Back Propagation

Now, lets apply this chain rule concept and understand the back propagation through a fully connected neural network.

Forward Pass
Layer 1

• \(z_1^{(1)} = w_{11}^{(1)}x_1 + w_{12}^{(1)}x_2\)
• \(z_2^{(1)} = w_{21}^{(1)}x_1 + w_{22}^{(1)}x_2\)
• \(a_1^{(1)} = ReLU(z_{1}^{(1)})\)
• \(a_2^{(1)} = ReLU(z_{2}^{(1)})\)

Layer 2

• \(z_1^{(2)} = w_{11}^{(2)}a_1^{(1)} + w_{12}^{(2)}a_2^{(1)}\)
• \(a_1^{(2)} = \sigma(z_{1}^{(2)})\)
• \(\hat{y} = a_1^{(2)} = \sigma(z_{1}^{(2)})\)

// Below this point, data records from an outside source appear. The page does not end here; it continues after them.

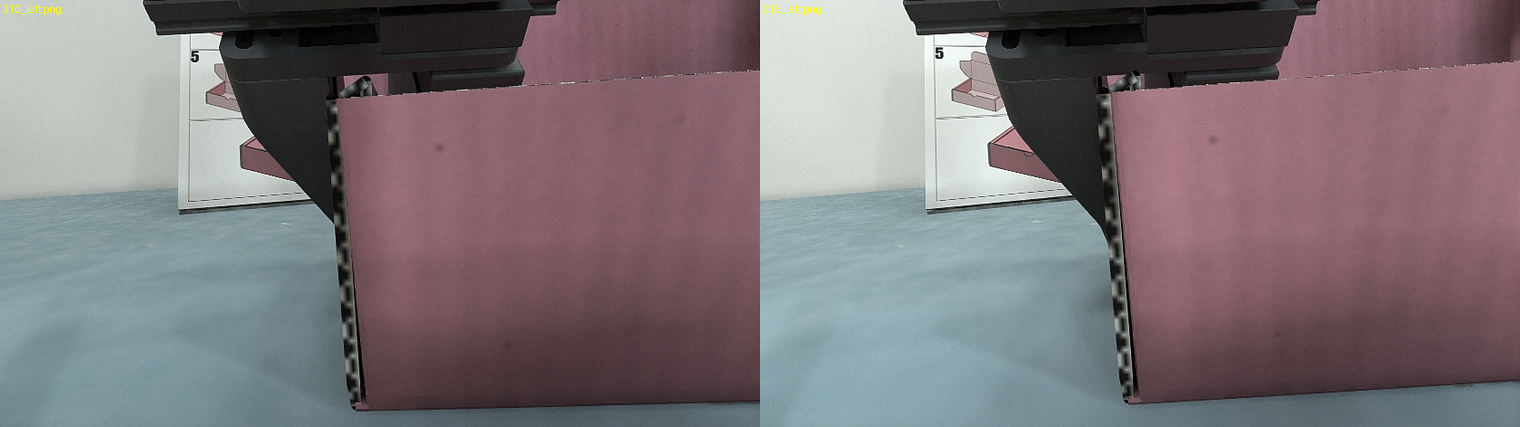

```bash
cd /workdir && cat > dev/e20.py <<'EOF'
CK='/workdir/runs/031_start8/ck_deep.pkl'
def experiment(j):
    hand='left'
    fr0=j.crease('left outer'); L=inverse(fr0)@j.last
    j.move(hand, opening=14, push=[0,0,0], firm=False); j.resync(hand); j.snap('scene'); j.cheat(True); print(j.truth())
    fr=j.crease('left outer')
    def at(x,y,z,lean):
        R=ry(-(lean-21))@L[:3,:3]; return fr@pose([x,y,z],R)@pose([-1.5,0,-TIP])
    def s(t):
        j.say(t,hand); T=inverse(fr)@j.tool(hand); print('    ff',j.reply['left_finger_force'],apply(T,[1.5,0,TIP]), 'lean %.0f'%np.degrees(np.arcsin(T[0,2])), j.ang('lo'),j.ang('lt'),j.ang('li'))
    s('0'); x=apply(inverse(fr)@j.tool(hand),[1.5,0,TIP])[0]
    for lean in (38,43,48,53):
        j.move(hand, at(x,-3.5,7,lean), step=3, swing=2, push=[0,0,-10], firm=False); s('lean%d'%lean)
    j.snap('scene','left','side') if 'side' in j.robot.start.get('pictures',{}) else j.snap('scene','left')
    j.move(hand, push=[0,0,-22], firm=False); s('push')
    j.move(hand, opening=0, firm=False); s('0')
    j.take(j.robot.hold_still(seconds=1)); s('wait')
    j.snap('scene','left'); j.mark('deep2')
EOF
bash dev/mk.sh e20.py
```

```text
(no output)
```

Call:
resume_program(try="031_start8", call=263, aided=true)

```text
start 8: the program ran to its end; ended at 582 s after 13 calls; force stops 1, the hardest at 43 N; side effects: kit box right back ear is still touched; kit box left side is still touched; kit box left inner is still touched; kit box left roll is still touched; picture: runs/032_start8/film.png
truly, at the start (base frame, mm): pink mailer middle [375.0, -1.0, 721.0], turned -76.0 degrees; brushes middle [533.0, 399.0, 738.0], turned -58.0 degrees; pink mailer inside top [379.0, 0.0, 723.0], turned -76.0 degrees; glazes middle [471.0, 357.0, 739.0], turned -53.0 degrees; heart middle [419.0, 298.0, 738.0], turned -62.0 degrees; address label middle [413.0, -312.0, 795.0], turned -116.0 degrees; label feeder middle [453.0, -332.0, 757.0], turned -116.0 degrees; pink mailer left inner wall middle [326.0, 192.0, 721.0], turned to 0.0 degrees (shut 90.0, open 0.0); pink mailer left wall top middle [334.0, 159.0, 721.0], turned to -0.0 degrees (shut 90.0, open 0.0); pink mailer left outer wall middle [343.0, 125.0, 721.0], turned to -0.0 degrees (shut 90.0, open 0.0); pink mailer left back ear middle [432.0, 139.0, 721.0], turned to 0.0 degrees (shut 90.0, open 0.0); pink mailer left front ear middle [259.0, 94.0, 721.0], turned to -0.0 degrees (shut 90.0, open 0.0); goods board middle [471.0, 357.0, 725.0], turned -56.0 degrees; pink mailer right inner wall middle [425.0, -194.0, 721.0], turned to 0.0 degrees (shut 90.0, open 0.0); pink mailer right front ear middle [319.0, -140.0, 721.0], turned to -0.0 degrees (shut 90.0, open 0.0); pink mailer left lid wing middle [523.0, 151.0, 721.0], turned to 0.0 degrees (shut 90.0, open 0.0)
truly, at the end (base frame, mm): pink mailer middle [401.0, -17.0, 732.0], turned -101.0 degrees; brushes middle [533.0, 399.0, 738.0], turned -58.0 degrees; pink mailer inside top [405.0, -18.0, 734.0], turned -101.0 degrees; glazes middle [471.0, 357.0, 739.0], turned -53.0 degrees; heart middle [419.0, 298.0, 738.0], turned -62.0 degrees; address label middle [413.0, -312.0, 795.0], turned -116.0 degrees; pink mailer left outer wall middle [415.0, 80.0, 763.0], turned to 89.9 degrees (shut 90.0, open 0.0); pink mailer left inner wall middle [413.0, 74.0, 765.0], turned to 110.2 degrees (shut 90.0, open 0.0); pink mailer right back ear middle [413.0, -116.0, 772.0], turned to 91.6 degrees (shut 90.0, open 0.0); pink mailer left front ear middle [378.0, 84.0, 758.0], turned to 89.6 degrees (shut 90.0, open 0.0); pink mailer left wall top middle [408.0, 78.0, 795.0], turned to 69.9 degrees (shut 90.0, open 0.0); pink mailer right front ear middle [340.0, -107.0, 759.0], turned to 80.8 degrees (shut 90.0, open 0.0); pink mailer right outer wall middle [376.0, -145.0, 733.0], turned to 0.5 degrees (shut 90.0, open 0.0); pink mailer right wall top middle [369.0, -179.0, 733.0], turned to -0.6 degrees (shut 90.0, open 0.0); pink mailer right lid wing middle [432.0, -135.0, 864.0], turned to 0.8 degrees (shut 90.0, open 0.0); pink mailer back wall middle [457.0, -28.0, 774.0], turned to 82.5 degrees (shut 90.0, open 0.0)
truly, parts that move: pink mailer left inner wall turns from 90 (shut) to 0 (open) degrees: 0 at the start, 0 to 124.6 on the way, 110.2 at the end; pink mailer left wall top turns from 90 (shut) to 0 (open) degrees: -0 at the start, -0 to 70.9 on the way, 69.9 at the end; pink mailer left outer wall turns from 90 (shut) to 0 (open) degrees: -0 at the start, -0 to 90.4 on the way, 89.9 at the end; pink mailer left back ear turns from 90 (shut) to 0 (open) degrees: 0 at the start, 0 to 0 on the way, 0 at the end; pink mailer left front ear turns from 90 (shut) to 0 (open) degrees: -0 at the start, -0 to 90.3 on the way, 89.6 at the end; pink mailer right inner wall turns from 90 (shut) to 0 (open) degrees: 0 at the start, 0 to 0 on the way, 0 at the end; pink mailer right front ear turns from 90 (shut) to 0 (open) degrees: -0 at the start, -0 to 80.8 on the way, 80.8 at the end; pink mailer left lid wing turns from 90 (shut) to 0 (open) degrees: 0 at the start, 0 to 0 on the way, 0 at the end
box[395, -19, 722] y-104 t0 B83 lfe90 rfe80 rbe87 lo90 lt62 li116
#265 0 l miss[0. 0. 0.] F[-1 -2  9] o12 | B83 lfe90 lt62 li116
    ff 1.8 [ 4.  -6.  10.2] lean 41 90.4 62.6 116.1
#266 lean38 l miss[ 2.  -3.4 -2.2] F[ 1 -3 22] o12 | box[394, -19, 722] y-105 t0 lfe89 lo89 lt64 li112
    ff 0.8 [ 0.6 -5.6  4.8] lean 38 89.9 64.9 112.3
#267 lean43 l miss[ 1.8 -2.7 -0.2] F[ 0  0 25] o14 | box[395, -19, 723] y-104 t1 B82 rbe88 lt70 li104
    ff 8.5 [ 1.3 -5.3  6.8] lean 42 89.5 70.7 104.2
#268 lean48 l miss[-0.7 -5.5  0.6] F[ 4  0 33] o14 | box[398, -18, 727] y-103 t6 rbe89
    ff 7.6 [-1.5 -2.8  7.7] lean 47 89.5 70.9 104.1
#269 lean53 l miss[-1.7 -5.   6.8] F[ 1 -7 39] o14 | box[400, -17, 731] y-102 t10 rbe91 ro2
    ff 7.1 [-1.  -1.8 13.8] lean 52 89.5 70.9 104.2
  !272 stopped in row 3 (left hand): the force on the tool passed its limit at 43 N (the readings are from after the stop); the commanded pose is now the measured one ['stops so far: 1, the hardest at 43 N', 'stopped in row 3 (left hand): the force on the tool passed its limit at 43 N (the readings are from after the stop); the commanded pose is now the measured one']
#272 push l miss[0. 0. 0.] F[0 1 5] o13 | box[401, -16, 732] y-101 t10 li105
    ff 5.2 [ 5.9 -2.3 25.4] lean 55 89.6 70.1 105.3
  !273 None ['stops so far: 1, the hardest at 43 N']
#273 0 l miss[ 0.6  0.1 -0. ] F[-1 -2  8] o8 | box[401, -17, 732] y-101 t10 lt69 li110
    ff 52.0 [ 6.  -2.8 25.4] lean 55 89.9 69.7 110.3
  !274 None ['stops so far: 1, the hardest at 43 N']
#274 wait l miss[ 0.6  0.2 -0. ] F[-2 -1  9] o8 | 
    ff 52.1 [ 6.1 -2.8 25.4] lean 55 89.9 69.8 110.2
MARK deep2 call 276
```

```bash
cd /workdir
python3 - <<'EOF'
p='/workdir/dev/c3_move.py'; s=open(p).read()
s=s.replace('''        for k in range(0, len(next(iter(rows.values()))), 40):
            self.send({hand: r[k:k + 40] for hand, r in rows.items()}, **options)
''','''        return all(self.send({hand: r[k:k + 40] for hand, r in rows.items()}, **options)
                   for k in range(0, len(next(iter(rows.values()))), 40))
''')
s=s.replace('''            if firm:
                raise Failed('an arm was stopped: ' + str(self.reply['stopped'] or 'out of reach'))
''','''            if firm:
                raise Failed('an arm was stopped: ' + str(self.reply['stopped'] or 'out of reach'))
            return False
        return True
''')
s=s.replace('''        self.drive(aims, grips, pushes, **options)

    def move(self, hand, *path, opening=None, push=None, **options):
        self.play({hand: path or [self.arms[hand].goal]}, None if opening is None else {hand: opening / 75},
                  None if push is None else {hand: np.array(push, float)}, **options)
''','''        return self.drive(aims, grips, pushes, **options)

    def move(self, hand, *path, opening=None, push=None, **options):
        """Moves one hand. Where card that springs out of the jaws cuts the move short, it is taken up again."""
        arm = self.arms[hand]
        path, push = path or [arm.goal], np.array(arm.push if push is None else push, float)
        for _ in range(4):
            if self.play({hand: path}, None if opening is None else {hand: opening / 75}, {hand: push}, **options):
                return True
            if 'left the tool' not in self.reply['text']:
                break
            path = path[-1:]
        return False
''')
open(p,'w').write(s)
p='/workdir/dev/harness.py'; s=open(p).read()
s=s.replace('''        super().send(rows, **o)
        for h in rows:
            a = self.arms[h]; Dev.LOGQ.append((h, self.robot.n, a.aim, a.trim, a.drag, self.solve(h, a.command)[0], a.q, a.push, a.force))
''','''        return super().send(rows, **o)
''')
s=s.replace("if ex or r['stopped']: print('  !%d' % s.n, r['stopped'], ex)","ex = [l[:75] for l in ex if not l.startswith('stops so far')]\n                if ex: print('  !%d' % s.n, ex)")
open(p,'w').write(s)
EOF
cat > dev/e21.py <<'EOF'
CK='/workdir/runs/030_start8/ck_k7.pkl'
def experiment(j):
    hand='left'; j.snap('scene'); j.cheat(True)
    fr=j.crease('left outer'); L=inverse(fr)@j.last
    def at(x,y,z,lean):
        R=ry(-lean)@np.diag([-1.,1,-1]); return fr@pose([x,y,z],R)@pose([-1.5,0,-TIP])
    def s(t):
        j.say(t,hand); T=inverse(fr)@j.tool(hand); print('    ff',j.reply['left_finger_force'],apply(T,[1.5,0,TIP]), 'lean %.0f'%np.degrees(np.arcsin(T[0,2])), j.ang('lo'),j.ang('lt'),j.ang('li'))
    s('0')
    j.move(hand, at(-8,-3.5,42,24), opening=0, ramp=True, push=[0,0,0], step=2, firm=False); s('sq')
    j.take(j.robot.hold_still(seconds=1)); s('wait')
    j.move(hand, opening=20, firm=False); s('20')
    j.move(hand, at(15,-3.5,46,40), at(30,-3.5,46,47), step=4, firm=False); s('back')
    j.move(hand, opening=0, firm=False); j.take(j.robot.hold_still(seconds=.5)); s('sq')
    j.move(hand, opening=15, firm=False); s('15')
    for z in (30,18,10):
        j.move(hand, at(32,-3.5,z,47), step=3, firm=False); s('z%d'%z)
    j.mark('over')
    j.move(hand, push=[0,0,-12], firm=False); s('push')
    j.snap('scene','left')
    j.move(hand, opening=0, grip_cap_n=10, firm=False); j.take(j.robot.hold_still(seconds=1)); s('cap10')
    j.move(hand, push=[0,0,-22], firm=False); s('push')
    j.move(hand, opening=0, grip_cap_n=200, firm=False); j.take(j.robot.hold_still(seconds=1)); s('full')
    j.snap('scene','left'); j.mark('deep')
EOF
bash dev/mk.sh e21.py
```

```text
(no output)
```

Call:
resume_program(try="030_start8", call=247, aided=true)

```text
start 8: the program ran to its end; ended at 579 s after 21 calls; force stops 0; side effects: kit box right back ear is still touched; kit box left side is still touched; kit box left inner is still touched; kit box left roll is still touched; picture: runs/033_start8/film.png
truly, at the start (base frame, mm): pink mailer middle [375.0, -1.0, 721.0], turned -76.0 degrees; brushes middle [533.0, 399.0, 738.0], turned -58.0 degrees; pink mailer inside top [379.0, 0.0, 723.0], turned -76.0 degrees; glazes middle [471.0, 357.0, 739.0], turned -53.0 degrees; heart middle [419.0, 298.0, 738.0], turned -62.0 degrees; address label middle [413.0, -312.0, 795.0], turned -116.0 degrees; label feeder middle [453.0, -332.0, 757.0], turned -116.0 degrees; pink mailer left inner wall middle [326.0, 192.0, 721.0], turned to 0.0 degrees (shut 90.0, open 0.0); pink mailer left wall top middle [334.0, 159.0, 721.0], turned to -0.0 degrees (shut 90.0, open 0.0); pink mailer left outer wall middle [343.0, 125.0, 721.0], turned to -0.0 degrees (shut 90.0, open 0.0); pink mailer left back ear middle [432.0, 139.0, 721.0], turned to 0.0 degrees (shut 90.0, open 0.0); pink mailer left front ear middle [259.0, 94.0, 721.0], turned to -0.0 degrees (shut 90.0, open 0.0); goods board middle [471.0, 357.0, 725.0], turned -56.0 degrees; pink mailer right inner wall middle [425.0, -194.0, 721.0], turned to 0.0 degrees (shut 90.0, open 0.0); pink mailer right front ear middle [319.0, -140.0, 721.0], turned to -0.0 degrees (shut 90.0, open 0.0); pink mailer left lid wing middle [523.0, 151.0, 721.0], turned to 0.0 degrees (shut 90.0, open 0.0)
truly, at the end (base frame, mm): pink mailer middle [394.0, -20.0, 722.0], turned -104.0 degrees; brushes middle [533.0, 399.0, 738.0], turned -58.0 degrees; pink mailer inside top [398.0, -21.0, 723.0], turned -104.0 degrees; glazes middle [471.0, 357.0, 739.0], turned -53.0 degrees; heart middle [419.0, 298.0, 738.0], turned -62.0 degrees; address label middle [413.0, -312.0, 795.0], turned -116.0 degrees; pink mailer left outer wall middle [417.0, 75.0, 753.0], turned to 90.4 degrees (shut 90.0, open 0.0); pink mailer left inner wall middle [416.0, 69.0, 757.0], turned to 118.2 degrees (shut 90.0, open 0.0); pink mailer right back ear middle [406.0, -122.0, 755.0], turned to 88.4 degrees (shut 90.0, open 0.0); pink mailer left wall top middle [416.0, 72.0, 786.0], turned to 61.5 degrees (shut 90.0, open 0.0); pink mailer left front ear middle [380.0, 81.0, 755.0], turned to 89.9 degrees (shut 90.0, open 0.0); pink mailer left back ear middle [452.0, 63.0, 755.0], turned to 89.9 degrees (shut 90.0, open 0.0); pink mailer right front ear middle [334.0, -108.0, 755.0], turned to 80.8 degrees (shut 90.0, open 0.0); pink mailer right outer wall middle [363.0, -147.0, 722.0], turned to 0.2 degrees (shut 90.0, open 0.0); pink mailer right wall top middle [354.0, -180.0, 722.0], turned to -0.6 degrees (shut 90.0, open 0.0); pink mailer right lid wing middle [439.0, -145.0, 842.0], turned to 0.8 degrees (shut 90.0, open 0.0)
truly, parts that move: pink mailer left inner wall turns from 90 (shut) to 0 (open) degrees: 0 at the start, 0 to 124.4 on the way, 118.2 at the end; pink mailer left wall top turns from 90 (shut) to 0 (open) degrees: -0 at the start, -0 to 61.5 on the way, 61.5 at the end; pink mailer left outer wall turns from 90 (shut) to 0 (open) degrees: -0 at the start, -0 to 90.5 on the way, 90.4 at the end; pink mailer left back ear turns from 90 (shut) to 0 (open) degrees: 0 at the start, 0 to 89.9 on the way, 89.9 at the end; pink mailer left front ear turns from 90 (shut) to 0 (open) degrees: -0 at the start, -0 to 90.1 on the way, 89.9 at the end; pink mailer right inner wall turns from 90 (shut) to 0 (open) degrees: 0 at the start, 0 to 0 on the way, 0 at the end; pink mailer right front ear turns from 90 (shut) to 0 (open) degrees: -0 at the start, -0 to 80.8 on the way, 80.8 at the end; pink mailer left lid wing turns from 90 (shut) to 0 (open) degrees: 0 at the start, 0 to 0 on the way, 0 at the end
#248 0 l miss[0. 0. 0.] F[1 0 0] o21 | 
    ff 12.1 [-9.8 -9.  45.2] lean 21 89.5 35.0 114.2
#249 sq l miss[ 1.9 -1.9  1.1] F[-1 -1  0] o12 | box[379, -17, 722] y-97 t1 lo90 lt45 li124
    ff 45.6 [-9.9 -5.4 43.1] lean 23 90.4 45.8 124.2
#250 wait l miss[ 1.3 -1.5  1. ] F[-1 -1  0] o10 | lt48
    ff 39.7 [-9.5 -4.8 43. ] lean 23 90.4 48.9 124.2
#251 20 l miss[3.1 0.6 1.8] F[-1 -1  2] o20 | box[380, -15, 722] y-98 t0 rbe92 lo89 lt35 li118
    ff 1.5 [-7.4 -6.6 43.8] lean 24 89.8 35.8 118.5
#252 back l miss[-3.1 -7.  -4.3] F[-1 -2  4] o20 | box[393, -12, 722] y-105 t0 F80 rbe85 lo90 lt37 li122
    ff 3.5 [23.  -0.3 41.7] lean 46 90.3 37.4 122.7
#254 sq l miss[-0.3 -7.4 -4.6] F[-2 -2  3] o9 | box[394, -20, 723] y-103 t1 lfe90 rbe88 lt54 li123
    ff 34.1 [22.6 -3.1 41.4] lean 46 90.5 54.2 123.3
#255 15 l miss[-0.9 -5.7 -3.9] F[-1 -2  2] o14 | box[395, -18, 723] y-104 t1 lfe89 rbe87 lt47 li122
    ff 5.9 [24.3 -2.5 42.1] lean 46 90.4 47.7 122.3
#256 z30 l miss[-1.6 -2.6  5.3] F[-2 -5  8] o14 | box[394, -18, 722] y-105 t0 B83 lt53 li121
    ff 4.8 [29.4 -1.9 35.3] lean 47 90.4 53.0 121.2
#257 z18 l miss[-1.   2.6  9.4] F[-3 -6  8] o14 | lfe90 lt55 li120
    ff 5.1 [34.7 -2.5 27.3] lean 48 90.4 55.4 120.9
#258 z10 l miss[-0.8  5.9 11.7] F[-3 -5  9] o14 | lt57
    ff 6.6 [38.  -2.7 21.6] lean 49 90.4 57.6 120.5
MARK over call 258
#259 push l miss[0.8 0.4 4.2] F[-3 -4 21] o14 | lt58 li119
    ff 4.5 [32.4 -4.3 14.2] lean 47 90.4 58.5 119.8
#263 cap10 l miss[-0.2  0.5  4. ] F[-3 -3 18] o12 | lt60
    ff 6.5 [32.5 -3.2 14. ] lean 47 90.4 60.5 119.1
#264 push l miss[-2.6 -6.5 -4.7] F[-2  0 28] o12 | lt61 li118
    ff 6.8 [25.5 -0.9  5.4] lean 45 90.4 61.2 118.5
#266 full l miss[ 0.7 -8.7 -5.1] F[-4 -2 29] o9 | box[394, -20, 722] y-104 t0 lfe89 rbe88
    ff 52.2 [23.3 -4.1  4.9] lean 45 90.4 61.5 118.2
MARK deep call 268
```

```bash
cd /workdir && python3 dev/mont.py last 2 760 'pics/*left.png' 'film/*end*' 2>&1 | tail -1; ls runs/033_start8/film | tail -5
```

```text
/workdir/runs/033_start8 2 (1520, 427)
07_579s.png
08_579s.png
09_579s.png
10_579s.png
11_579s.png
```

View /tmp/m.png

Now, let’s go from right to left, calculating gradient at each point and propagating it back, using chain rule.

Back Propagation

Derivative of Loss w.r.t Output(\(\hat{y}\))

• Loss = Binary Cross Entropy
  \[ \mathcal{L} = -[ylog(\hat{y}) + (1-y)log(1-\hat{y})] \] \[ \begin{align*} \frac{\partial{\mathcal{L}}}{\partial{\hat{y}}} &= - [\frac{y}{\hat{y}} - \frac{1-y}{1-\hat{y}}] \\ &= -[\frac{y- \cancel{y\hat{y}} -\hat{y} + \cancel{y\hat{y}}}{\hat{y}(1-\hat{y})}] \\ \therefore \frac{\partial{\mathcal{L}}}{\partial{\hat{y}}} &= \frac{\hat{y} - y}{\hat{y}(1-\hat{y})} \end{align*} \]

Derivative of Loss w.r.t \(\text{z}_1^{(2)}\)

\[ \begin{align*} \frac{\partial{\mathcal{L}}}{\partial{z_1^{(2)}}} &= \frac{\partial{\mathcal{L}}} {\partial{\hat{y}}}. \frac{\partial{\hat{y}}}{\partial{z_1^{(2)}}} \quad \text{also, } \hat{y} = a_1^{(2)} = \sigma(z_{1}^{(2)})\\ \end{align*} \]\[ \text{we know that: } \frac{\partial{\mathcal{L}}}{\partial{\hat{y}}} = \frac{\hat{y} - y}{\hat{y}(1-\hat{y})} \quad \text{so, we need to find: } \frac{\partial{\hat{y}}}{\partial{z_1^{(2)}}} = ? \]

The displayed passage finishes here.